Si parla sempre più del consumo critico di cibo, specialmente della carne. E da questo presupposto nascono gli allevamenti etici
Da qualche anno a questa parte anche in Italia sta entrando piano piano l’idea di ‘conoscere ciò che si mangia’. Ed allora sono aumentate le abitudini di leggere le etichette del cibo, per scovare ingredienti sgraditi, allergeni. O semplicemente per cercare di capire l’origine del prodotto di derivazione animale.
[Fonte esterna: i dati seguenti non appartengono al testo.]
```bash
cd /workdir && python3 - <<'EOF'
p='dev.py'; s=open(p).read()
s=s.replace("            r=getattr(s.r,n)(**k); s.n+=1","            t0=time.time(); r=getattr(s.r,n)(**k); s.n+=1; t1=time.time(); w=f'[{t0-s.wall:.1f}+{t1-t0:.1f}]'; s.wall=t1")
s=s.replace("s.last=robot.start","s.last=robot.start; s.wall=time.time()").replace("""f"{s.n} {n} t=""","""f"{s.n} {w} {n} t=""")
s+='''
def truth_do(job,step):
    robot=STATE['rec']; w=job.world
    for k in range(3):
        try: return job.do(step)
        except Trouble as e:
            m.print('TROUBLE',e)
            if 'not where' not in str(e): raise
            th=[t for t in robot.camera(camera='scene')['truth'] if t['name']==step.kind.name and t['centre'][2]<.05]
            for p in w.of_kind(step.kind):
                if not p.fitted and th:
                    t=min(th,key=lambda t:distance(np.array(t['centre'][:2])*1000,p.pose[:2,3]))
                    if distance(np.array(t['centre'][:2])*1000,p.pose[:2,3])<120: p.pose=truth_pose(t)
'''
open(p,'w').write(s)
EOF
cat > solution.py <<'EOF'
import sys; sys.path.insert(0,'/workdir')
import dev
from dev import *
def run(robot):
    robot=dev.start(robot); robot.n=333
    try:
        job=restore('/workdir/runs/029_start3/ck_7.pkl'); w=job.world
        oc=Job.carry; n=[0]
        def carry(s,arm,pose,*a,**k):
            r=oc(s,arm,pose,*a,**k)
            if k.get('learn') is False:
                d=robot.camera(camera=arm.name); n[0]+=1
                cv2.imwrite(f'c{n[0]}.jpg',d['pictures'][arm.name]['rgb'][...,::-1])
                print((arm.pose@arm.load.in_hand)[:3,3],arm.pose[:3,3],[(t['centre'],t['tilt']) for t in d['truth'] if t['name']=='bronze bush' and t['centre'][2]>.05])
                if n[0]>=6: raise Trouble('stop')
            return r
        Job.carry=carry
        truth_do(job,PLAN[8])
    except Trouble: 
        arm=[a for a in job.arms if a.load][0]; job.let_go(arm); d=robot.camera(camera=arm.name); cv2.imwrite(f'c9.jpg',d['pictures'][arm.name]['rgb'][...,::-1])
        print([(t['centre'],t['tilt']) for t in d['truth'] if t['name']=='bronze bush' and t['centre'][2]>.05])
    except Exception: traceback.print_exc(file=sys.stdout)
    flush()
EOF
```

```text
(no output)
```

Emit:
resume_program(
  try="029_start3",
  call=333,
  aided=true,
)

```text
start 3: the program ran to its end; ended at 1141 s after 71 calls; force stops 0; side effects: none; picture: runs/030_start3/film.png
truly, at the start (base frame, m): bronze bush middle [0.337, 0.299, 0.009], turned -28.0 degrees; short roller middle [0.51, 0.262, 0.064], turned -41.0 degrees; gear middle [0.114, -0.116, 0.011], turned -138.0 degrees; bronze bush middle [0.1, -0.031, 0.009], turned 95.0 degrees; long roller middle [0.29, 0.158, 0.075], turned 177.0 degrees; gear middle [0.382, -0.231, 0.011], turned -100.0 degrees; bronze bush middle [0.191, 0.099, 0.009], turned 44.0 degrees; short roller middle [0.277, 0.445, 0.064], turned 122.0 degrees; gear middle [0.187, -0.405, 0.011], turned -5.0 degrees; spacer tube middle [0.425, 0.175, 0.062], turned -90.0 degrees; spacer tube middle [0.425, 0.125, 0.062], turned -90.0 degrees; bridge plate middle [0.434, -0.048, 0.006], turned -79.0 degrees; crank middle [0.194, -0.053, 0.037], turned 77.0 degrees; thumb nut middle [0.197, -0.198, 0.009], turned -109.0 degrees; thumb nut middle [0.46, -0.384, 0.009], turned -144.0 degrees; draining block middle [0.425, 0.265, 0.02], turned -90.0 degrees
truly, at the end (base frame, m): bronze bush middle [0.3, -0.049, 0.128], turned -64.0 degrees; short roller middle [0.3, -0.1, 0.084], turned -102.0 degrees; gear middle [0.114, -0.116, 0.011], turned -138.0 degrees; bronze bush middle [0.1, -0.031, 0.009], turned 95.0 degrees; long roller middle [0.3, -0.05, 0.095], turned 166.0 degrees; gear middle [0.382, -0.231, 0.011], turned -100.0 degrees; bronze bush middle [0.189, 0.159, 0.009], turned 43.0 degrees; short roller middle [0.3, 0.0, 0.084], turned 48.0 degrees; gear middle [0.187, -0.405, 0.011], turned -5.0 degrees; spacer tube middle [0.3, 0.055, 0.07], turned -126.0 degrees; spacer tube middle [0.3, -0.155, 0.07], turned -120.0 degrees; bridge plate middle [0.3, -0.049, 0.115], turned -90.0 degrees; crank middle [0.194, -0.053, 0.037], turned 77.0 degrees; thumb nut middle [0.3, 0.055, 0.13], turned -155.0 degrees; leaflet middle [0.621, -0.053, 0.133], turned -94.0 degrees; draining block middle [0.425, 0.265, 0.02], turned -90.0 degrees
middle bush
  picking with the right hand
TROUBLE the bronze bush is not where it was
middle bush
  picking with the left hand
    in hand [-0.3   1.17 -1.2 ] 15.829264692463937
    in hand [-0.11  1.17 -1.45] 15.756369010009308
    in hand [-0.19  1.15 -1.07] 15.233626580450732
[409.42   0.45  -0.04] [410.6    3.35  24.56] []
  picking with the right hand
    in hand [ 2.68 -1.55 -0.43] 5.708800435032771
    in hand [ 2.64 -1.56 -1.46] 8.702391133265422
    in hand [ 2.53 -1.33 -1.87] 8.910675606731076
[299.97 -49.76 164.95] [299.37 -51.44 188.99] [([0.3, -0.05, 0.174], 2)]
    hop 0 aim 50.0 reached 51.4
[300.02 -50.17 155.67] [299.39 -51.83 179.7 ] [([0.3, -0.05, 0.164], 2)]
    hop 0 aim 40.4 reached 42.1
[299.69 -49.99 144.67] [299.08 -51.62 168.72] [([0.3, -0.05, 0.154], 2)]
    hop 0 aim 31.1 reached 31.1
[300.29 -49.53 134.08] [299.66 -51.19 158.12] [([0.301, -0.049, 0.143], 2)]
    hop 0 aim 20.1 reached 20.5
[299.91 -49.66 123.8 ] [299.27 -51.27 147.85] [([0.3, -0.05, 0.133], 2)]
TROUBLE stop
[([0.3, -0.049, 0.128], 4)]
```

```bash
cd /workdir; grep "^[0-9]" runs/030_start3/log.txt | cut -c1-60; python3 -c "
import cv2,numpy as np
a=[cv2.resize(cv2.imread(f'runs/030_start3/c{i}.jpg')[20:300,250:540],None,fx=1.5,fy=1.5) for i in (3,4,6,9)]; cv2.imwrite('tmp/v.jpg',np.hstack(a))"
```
Dunque dove l’animale è stato allevato, dove è stato macellato, e di quale tipo di allevamento ha fatto parte. Gli allevamenti sono segnalati nella maggior parte per le certificazioni biologiche, ed anche nel caso delle uova.
Ogni uovo infatti è marchiato con un numero, che corrisponde al tipo di allevamento a cui la gallina è stata sottoposta. Allevamento intensivo, in gabbia, a terra, biologico etc. Si dovrebbe implementare una classificazione simile anche per carne e pesce da supermercato, ed invece, a meno che non ci sia il marchio biologico o biodinamico, non è semplice recuperare le informazioni sulla carne che si va a mangiare.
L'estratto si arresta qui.